There is an unfortunate, narrow-minded outlook associated with the E-cigarette industry as it exists today, and this particular narrow-mindedness is preventing certain advancements from taking place. Since the typical E-cigarette is utilized in a very similar way to traditional, analog cigarettes, the current view is that E-cigarettes must be used as a method of nicotine delivery; a harm reduction device for addicts of tobacco smoking. But take away the nicotine and the aesthetic relationship to analogs and what do you have? You have an effective and healthy method of bodily-substance-intake.
Let’s leave the nicotine out of the equation for a second. There are already a few E-liquid companies out there that offer B-12 and ginseng liquids for health-friendly energizing of the body. These vitamins have been mixed in with a Red Bull-flavored juice, to give potential customers a point of reference for the type of effect they are going to experience from the vaping of that particular product. Another company, Ecigsunlimited.com, is offering an E-liquid that not only contains ginseng and B vitamins, but also vitamins A, C, and E.

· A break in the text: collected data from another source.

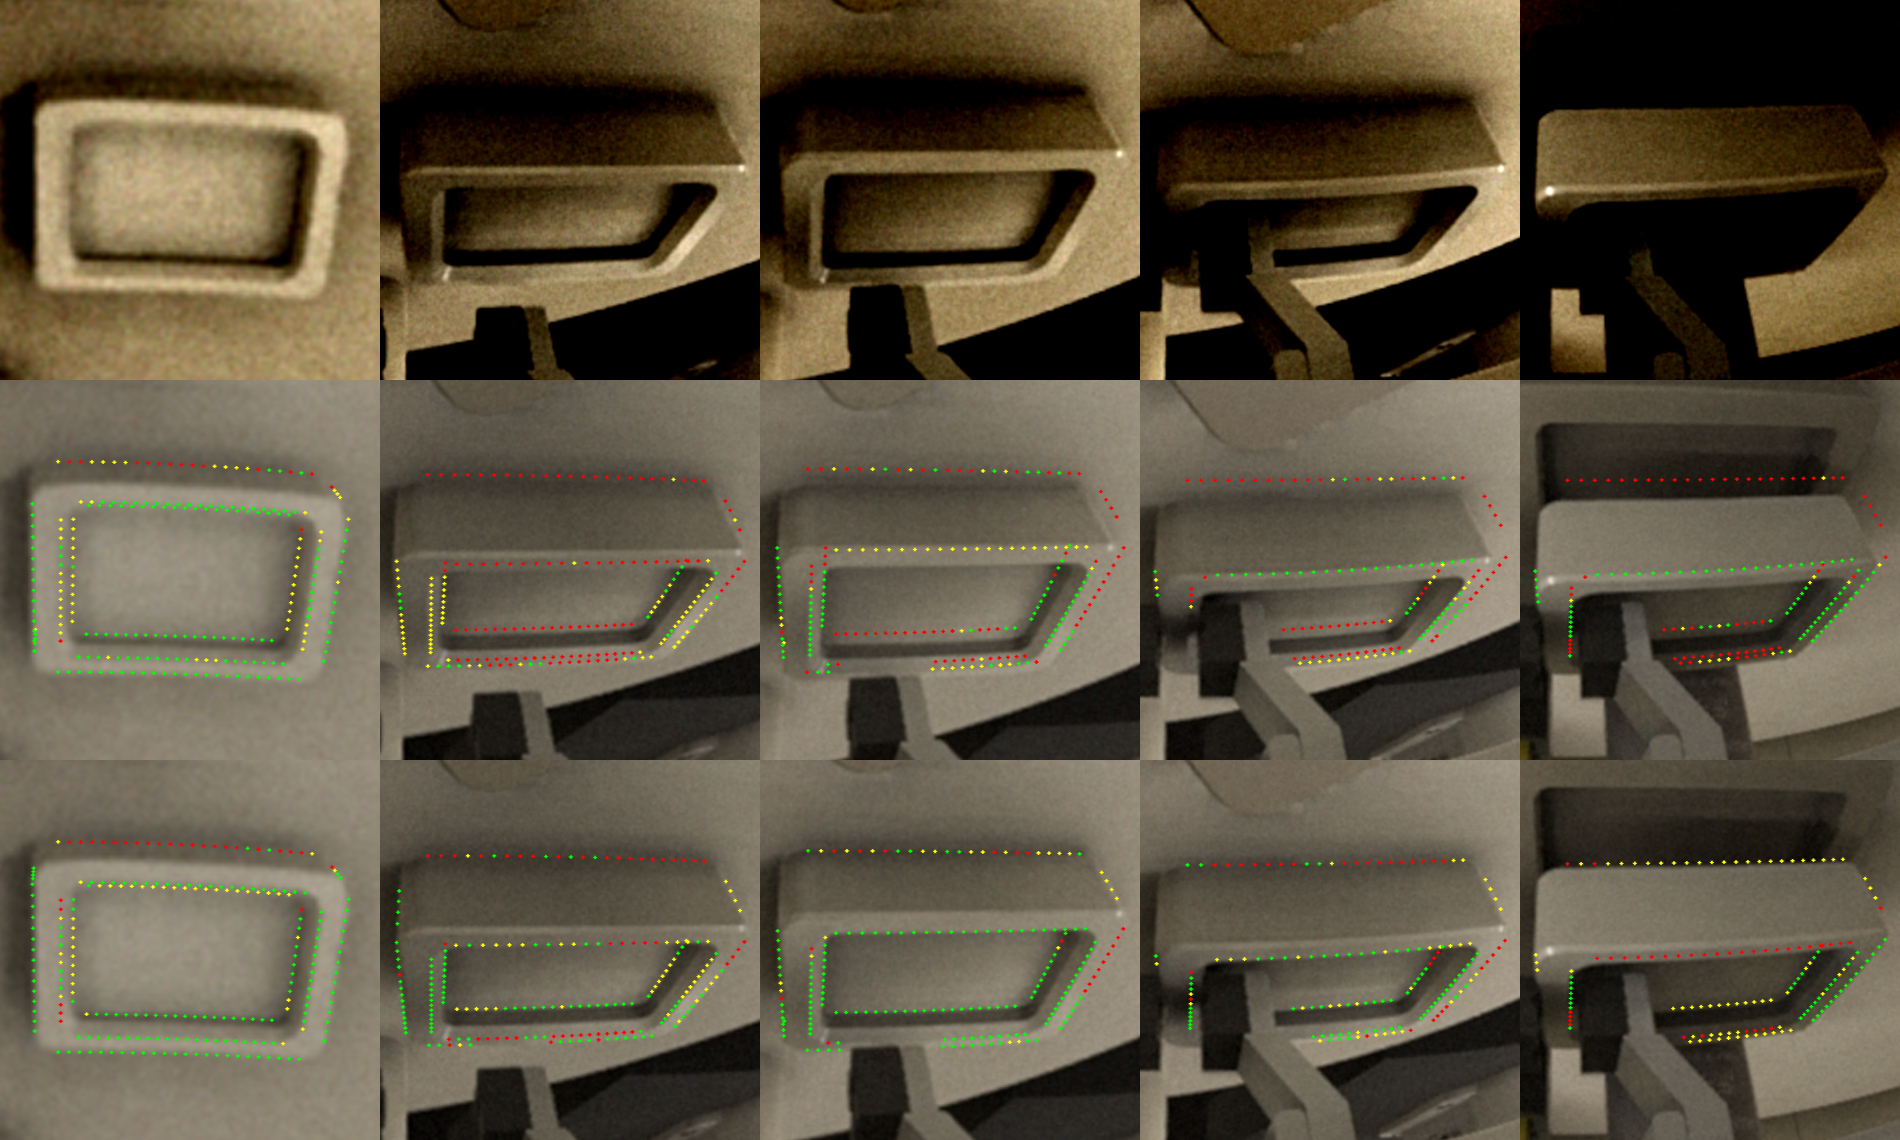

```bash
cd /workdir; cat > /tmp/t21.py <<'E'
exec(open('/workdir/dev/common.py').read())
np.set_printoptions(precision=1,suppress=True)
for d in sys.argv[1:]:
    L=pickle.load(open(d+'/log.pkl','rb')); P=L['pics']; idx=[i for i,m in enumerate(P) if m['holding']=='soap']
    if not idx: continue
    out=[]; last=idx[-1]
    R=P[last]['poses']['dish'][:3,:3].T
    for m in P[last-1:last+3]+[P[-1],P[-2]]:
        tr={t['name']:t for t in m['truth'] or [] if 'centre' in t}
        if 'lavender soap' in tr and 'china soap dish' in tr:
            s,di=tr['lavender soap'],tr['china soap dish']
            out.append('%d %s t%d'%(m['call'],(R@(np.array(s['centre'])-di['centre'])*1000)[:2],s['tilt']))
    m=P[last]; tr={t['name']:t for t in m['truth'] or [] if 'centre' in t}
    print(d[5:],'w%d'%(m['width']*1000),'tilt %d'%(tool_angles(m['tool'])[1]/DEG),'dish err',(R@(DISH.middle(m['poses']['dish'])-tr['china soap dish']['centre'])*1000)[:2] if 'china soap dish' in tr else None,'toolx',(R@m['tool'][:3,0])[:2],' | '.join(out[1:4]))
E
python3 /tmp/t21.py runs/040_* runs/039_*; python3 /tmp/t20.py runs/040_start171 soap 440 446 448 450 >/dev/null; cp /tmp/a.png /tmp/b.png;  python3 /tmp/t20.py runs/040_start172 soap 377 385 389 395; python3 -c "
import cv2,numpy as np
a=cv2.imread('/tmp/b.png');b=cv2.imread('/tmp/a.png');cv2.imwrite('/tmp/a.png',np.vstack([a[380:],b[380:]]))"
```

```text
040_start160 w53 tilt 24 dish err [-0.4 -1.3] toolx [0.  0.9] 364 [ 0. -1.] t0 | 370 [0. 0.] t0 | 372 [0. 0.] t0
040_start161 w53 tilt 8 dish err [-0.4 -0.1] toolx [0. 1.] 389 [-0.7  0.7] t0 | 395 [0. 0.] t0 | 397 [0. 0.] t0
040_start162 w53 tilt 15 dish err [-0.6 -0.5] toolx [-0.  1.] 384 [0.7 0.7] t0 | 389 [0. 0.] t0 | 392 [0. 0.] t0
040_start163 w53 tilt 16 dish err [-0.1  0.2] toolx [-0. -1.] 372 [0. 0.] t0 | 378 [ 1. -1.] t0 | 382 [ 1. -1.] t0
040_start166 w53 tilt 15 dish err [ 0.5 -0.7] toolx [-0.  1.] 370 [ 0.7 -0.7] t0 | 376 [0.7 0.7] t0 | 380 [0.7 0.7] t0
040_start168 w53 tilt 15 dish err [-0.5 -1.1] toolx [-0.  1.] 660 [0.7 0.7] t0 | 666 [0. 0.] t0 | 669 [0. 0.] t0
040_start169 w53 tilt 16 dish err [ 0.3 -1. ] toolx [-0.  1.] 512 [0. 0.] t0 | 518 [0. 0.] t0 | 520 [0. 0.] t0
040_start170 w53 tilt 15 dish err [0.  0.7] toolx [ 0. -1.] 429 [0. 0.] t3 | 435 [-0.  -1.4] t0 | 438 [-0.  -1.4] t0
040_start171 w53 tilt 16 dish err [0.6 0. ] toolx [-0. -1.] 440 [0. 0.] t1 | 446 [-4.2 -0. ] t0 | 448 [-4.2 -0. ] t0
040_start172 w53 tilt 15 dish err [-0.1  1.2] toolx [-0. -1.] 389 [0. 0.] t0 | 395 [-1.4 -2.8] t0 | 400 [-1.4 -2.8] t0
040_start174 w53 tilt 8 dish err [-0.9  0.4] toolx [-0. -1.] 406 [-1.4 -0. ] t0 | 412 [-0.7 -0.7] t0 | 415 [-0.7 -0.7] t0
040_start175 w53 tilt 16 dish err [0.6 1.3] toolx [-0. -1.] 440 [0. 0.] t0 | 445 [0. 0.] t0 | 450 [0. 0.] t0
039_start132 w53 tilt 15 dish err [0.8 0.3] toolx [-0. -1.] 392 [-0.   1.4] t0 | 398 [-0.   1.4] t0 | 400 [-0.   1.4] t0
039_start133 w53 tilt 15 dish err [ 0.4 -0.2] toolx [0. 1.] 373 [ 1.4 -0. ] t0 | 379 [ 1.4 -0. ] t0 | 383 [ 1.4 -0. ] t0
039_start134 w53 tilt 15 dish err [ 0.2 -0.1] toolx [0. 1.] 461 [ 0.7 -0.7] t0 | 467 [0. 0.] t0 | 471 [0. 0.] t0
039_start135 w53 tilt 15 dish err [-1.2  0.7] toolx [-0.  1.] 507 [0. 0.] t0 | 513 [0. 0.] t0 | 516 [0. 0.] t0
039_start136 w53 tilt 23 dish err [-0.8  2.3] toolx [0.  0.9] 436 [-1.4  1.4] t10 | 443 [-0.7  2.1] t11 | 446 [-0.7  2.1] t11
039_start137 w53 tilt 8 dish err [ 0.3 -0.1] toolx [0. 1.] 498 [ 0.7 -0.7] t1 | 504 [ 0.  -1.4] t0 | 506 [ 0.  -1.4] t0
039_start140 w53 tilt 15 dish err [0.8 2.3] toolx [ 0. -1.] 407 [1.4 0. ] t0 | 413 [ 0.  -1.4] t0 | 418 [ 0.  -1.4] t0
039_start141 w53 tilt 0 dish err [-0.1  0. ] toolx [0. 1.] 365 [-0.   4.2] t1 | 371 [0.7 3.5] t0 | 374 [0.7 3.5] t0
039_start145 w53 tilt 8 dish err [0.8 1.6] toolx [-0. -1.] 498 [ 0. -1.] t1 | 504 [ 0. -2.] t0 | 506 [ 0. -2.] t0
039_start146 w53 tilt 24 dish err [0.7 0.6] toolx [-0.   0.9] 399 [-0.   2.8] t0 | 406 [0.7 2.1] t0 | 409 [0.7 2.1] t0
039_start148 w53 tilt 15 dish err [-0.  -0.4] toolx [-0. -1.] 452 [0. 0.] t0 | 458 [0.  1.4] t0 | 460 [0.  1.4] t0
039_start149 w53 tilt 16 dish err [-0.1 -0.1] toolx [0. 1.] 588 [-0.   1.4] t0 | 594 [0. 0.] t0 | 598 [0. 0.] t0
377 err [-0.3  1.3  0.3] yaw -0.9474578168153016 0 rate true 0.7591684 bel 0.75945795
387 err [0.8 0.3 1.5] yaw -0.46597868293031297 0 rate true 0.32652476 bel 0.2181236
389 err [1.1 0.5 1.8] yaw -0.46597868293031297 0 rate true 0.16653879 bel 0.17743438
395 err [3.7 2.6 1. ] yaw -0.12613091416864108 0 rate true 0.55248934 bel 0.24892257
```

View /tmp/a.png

Obviously, there would have to be some research done to determine how much of the vitamins, emulsified in the E-juice vapor, is actually absorbed by the lungs. It would also be useful to know which vitamins can be suspended in glycerine vapor, and which ones can’t (possibly because they are too heavy, etc.) Currently, there is a bit of controversy and not a small amount of speculation on whether or not vitamins can even be metabolised through the lungs. Even E-cigarette enthusiasts are sceptical about their precious alternative nicotine delivery systems being used for the delivery of substances other than nicotine. Their worries are not completely unreasonable, either. Many members of popular online vaper-hangout site, E-Cigarette Forum, suggest that vitamin-based E-juices could open the entire industry to possible regulations from numerous angles, instead of the already feared tobacco product regulations that loom on the horizon. Pharmaceutical regulations could come into play in these cases. However, having worked a retail position at CVS Pharmacy/Drug Store, I have had plenty of opportunities to peruse the Vitamin section of the store, and I can tell you that almost all of the vitamin bottles display a “not tested by the FDA” message on their labels… so why should E-cigarette-delivered vitamins be different just because they enter the body in a way that looks similar to the smoking of a tobacco cigarette?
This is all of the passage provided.